Two significant mistakes have been made this week and should be reversed. The first mistake was the shift in the Labour Party position to say it is now in favour of a second referendum with the option of remaining within the EU. That is a disastrous position because it potentially allows the Tory Party to present itself as the only party that will respect the outcome of the previous referendum. If a second referendum was to take place, regardless of the result, it would lay the basis for a deep alienation in British society and an opening for the far right. Corbyn should be uniting the working class, those who voted to leave and remain, behind the idea that the original referendum result would be respected while questioning the type of Brexit they want and in whose interest it would be. I refer to the point about a left and socialist exit.

The second mistake was Corbyn's move to suspend Chris Williamson, MP, effectively for telling the truth about the role of the attacks on the Labour Party and the mistakes made by a section of the leadership of the Labour Party in apologising and retreating. The reaction to that confirmed everything Chris Williamson was saying and that is disastrous. It shows that the Blairites and the right wing in the media and elsewhere will continue an unrelenting attack on Corbyn and a left leadership of the Labour Party because they do not want a left Government to come to power in Britain. It is a mistake to retreat and to suspend Chris Williamson at a time when the Blairites are the ones who should be suspended.

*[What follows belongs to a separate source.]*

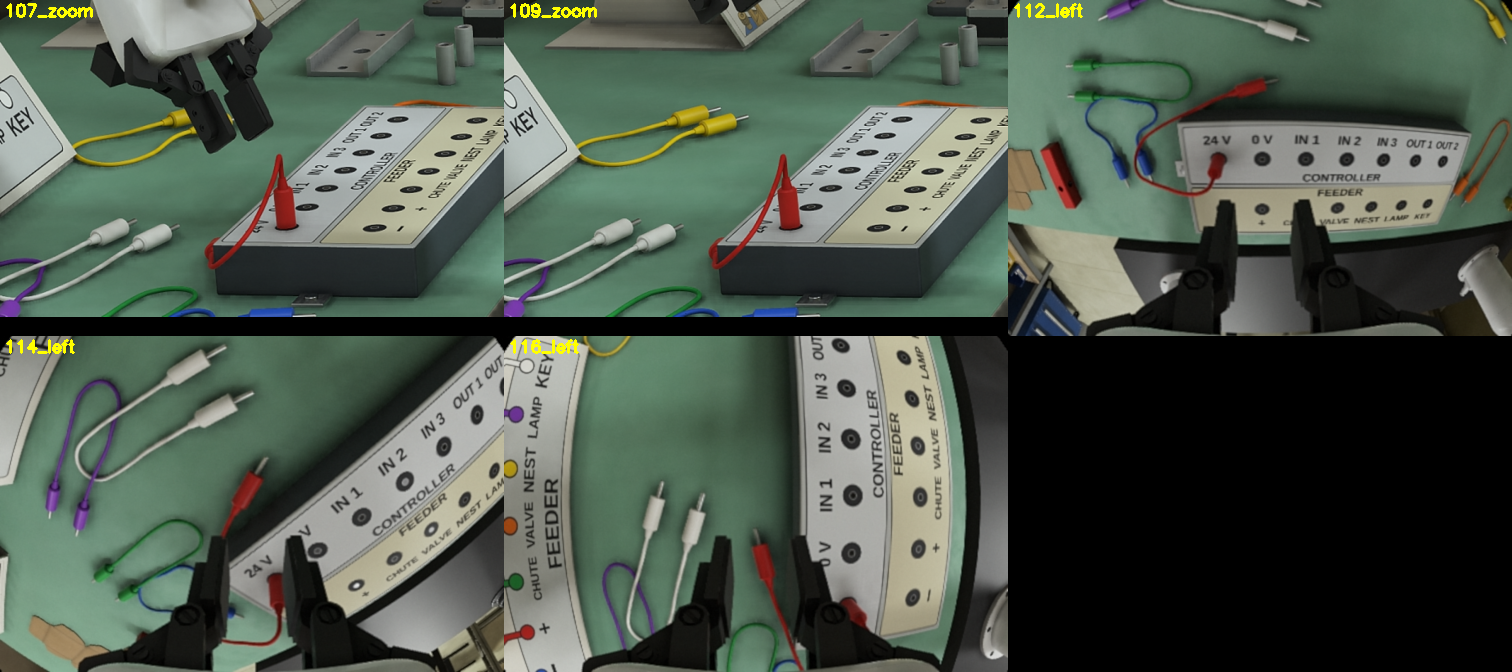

The ordinary members of the Labour Party who joined in support of Corbyn's left programme should be listened to, not the various backbench Blairites. I send my solidarity to Chris Williamson. The left, socialist, labour movement needs to mobilise to prevent what has been a week of retreats by the Corbyn leadership becoming a rout and a negative turning point for the prospects and potential of the Corbyn leadership and the popularity of socialist policies in Britain.